Cattle are factory farmed and harvested, is that unethical? By the way I've never high fence hunted and never will, not my bag. But come on, deer raised and harvested under the same conditions as cattle is somehow unethical? I just don't see it. It may not be sporting, and I can agree with you on that point, if that is your point. But unethical...then you might as well stop eating meat altogether.

I think your mixing your "sportsman" peanut butter into your "ethical" chocolate. Fair chase is a sportsman's creed and (for me at least) a completely different set of values than ethical hunting. Fair chase is based on how much an advantage the hunter has over their prey. Which, in my opinion, is not a question of ethics but of personal taste and society tolerance. Your advantage over the game you pursue is not a question of morality or right or wrong, its just an advantage. How much of an advantage is too much for an individual hunter? How much hunter advantage is society willing to tolerate? The answer to those two questions addresses the "sporting" aspect of hunting, but not the ethical-ness of harvesting a game animal.

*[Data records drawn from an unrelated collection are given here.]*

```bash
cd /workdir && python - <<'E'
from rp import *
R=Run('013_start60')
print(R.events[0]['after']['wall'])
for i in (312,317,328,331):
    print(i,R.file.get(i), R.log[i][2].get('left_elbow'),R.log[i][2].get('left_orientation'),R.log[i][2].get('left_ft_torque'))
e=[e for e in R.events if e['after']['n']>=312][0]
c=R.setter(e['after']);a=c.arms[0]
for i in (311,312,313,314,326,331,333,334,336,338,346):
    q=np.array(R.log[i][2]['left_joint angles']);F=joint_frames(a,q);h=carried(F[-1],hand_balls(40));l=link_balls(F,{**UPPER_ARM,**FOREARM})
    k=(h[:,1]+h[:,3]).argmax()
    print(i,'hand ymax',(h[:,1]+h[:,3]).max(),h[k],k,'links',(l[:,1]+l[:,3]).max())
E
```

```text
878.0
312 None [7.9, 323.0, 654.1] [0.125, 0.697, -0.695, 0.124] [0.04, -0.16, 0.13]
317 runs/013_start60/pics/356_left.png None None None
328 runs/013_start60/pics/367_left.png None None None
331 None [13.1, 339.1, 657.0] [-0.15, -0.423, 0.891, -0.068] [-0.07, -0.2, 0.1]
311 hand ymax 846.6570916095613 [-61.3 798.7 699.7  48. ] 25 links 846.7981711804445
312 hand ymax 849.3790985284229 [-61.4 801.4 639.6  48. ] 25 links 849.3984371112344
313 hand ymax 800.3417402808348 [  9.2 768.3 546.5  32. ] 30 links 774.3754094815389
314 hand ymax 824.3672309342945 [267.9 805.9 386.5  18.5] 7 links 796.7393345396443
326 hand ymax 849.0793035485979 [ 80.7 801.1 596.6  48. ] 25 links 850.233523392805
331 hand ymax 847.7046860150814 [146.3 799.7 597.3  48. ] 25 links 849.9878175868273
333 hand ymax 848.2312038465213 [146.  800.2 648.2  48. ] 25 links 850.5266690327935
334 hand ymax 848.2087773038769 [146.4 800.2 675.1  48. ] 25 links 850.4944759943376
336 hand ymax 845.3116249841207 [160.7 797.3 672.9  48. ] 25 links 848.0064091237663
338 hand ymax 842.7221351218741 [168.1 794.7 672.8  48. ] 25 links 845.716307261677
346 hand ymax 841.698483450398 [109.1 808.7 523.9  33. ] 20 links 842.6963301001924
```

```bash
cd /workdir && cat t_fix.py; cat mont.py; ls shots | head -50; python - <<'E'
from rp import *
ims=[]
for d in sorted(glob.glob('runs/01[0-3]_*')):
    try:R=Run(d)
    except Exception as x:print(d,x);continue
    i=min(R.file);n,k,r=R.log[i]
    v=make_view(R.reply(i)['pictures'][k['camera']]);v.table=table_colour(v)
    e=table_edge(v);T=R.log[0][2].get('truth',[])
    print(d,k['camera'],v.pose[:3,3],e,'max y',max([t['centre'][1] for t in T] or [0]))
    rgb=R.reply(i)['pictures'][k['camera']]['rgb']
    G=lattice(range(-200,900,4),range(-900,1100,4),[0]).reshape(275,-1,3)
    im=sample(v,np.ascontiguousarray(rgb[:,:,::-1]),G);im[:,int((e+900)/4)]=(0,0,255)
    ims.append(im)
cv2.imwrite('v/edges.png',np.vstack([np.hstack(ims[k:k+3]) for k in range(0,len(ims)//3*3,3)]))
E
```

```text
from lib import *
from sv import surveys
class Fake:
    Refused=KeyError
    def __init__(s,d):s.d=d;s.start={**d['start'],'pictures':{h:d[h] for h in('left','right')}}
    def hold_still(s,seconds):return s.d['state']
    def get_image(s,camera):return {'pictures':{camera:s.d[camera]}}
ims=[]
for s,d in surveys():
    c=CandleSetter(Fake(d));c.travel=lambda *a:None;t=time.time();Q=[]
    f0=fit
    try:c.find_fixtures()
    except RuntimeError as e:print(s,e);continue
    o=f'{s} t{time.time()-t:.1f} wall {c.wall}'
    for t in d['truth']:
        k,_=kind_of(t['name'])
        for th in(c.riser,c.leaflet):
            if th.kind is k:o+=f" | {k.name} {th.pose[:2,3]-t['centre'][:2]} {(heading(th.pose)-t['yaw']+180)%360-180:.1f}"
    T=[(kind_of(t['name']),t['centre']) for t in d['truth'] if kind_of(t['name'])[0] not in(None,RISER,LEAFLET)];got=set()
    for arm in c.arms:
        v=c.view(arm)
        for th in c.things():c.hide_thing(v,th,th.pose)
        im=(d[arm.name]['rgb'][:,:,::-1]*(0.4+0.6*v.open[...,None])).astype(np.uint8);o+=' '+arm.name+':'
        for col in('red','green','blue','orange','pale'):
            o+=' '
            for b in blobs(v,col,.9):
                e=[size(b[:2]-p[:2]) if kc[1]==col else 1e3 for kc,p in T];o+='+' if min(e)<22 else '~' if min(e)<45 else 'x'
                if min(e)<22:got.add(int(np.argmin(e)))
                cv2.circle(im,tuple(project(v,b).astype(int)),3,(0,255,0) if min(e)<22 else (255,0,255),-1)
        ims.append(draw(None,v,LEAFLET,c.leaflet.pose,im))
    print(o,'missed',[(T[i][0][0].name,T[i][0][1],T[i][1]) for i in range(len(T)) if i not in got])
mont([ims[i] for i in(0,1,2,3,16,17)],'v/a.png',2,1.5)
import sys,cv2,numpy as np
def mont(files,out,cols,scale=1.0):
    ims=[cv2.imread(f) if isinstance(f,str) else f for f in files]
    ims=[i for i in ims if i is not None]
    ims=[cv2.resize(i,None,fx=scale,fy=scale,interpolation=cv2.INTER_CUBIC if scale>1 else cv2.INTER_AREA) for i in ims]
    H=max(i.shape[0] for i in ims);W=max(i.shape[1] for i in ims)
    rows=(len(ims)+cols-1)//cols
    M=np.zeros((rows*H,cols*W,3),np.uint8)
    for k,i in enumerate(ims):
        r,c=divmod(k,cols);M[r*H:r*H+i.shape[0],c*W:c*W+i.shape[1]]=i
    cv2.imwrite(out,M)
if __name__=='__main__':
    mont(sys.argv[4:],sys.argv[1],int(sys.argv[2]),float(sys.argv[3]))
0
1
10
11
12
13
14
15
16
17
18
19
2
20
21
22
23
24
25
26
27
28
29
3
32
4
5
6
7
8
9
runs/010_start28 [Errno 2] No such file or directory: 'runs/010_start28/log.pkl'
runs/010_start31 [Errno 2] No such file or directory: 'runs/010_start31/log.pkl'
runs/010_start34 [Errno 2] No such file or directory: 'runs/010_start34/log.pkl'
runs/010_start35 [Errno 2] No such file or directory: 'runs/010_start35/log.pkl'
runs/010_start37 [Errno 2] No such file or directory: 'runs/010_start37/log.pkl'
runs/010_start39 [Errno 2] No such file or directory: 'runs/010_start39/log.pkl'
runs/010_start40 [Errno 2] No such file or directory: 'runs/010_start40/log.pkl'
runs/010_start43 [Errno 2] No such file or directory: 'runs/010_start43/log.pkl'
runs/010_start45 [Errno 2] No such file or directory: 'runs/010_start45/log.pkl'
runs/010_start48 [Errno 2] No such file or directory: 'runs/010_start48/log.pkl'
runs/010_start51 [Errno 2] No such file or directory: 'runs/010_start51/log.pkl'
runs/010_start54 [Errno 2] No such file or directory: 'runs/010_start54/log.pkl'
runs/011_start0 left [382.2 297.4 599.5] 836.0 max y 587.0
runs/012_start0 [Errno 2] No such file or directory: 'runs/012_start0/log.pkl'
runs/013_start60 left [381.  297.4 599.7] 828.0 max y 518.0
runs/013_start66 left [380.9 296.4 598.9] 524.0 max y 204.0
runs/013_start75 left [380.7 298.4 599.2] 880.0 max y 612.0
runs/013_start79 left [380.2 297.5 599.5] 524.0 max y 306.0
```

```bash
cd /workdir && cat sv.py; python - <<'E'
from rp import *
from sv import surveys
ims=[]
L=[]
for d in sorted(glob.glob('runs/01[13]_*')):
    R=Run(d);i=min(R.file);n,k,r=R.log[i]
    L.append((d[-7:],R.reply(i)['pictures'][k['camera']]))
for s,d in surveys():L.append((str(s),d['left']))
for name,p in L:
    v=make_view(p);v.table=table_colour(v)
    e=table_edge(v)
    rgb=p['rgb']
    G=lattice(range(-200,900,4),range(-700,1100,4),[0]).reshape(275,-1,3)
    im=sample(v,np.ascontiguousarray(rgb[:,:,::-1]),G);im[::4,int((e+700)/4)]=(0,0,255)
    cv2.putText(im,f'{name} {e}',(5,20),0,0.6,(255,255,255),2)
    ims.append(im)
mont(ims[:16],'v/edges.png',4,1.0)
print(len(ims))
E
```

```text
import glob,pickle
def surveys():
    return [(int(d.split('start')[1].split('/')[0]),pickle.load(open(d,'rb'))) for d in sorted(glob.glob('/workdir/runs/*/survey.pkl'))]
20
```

Fair chase is one of those ideals that "sportsman" (those that hunt primarily for sport) use to force their elitist ideals upon the common hunter. Boone and Crockett sportsman are always equating fair chase and ethical hunting, I don't. The two ideals can be mutually exclusive. The modern firearm long ago erased any real sense of a level playing field between hunter and hunted. In the right hands there is nothing fair about using a .243 for deer, from a deer's perspective. The chase does not have to be fair to ethically harvest a game animal. Disabled hunters are allowed to shoot from vehicles. Is that unethical hunting since it breaks the rules of fair chase?